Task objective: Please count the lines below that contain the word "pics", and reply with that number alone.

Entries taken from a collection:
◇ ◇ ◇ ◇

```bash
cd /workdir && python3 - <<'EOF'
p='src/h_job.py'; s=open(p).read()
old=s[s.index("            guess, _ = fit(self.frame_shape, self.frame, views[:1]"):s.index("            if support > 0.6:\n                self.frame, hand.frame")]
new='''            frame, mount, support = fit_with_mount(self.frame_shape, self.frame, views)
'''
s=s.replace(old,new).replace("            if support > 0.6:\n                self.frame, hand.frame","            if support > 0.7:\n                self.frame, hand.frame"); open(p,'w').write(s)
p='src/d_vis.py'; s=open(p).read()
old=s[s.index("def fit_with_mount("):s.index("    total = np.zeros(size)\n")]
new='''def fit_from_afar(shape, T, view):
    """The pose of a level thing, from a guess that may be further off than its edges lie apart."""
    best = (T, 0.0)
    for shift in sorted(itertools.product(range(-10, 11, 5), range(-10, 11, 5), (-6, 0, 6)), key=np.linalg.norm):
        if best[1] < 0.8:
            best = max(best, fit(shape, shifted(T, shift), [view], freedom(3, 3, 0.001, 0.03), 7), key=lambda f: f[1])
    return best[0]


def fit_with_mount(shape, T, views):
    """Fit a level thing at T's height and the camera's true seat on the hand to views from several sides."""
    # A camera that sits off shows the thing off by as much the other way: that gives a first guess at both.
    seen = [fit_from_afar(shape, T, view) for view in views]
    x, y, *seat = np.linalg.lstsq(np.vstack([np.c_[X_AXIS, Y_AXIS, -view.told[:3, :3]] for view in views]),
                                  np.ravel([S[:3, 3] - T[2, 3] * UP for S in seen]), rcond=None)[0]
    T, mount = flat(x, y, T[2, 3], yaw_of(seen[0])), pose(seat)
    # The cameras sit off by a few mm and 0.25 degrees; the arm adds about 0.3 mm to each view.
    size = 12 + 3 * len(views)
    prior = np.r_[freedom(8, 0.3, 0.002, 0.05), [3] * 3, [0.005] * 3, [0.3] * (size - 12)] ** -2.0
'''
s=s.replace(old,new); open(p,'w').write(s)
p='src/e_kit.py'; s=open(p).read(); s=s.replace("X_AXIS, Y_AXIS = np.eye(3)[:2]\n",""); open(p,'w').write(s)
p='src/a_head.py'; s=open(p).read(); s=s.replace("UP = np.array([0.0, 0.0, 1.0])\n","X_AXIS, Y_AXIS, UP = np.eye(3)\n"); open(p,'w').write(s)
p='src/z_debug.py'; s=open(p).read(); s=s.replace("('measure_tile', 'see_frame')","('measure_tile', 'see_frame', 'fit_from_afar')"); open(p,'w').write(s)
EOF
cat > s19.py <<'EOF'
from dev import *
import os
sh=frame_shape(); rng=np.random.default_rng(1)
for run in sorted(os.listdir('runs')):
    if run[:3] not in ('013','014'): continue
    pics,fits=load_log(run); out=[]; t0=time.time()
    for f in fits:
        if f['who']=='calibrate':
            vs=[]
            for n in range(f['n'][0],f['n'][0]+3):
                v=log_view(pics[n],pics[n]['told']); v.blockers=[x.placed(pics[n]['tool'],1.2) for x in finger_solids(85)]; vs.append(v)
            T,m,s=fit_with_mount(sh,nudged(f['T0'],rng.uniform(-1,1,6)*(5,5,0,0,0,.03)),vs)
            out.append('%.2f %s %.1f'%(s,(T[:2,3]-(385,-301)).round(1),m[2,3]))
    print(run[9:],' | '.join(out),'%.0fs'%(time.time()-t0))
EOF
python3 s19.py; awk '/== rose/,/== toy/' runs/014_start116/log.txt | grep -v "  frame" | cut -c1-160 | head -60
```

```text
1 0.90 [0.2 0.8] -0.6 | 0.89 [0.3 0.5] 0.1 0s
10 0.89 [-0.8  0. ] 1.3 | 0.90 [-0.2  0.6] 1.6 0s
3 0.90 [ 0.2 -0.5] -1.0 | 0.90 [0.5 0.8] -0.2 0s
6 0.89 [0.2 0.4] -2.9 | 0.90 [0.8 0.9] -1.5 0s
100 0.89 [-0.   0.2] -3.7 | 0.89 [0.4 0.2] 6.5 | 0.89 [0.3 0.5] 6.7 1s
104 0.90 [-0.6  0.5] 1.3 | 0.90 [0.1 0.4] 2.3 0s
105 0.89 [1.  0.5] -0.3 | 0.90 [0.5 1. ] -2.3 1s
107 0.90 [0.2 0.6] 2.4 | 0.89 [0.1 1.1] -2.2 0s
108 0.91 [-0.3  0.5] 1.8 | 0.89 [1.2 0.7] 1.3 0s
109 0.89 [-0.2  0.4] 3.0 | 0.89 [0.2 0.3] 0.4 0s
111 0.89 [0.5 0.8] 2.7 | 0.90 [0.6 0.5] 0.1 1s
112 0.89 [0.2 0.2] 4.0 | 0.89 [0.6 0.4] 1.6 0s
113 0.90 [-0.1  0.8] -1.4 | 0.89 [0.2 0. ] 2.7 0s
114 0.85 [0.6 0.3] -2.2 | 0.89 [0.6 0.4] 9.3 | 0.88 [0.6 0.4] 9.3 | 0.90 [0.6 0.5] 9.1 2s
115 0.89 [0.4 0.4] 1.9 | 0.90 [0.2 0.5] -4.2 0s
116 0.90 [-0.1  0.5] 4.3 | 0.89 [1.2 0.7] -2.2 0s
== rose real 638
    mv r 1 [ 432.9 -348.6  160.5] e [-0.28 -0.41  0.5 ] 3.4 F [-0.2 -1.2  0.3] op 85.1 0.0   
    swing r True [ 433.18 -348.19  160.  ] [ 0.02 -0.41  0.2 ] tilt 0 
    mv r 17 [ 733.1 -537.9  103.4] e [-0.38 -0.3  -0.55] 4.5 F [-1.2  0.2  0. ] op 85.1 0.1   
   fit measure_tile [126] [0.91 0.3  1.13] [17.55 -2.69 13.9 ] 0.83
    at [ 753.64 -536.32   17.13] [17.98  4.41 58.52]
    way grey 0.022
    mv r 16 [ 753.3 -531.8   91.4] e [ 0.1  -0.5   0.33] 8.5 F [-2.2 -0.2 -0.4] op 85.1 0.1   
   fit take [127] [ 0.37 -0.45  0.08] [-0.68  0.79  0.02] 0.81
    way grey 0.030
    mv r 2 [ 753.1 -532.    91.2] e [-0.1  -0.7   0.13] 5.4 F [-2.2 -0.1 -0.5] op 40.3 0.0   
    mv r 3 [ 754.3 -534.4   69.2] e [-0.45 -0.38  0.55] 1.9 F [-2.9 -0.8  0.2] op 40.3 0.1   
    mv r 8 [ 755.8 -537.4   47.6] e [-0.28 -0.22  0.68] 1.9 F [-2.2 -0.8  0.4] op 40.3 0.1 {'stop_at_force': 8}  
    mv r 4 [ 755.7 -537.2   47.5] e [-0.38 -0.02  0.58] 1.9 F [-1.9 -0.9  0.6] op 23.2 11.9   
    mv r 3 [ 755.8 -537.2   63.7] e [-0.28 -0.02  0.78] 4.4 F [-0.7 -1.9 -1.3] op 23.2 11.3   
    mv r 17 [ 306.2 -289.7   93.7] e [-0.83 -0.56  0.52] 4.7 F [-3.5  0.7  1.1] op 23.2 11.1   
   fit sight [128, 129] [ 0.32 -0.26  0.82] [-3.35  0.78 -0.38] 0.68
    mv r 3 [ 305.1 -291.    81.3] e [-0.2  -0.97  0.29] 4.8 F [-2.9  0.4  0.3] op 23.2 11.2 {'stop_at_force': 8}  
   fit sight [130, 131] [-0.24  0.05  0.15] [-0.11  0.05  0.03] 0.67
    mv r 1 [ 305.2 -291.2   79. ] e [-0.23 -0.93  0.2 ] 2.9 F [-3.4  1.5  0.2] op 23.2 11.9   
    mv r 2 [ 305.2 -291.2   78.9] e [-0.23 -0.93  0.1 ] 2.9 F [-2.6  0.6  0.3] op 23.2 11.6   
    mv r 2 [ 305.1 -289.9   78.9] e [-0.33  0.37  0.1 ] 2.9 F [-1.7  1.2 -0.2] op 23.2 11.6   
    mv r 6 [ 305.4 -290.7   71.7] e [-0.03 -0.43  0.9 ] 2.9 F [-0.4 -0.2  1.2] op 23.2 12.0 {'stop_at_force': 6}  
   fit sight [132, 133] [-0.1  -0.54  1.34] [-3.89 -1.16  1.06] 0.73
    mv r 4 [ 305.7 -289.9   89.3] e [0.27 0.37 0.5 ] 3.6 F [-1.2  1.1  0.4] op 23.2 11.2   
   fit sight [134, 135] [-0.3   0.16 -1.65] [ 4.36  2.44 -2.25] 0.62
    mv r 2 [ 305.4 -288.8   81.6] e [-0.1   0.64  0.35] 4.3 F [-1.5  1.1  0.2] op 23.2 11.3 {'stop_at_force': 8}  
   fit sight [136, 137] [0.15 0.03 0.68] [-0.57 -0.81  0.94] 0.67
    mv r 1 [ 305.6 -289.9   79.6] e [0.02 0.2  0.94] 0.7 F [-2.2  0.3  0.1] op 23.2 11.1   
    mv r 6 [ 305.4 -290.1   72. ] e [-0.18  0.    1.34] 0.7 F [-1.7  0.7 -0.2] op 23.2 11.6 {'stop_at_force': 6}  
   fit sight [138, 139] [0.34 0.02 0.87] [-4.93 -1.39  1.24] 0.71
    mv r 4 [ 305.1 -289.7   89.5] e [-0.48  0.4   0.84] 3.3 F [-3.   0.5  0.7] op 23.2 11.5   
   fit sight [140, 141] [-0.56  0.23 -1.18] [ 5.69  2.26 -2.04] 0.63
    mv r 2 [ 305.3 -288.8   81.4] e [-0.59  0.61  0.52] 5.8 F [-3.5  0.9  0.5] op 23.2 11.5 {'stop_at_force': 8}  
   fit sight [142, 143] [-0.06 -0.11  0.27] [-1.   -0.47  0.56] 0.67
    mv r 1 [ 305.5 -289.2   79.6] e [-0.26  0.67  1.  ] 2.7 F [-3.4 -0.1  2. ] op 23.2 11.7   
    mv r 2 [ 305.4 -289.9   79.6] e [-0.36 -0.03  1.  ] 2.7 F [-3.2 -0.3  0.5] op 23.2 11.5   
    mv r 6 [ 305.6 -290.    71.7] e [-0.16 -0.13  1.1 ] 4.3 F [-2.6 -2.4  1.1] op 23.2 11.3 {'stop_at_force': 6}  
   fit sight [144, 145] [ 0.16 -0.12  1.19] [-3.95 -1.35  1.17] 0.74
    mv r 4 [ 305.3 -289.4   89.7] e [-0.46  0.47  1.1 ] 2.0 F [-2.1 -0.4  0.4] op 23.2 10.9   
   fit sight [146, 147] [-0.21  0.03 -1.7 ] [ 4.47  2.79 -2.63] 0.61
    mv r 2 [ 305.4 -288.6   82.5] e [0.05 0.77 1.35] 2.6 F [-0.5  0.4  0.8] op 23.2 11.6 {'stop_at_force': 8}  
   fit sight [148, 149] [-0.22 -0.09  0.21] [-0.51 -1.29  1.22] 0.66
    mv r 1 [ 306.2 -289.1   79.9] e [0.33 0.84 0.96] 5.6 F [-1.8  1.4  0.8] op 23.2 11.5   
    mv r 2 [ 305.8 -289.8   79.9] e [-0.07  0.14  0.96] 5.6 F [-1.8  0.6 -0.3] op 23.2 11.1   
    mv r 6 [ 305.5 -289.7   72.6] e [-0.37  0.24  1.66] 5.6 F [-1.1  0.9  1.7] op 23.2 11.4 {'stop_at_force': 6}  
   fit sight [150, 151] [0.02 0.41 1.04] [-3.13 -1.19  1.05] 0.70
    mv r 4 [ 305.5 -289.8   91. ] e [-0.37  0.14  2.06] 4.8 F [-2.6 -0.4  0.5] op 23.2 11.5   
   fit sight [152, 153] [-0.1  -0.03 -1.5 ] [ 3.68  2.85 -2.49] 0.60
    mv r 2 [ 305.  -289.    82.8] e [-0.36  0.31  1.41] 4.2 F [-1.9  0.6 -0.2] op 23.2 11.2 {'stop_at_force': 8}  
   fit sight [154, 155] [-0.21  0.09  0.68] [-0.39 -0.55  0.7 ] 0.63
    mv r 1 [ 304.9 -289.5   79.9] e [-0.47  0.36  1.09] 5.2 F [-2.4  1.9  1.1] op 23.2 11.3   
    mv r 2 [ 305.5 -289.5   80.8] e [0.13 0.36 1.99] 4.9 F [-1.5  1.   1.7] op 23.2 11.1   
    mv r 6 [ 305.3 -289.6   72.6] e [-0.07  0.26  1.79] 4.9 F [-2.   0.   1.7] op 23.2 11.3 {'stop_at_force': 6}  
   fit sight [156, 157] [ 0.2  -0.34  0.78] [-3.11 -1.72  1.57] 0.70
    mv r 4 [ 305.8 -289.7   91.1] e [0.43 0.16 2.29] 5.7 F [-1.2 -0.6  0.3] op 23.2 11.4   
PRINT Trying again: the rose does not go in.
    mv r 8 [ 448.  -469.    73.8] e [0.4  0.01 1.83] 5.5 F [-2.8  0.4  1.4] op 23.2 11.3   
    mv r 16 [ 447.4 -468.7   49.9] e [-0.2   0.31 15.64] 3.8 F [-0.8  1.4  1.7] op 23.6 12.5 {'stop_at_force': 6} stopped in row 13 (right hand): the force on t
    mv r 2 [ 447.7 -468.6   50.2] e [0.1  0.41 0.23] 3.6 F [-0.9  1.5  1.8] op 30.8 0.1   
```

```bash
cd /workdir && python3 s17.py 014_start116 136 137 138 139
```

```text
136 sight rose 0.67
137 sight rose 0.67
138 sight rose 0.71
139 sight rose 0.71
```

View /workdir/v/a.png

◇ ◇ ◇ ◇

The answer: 2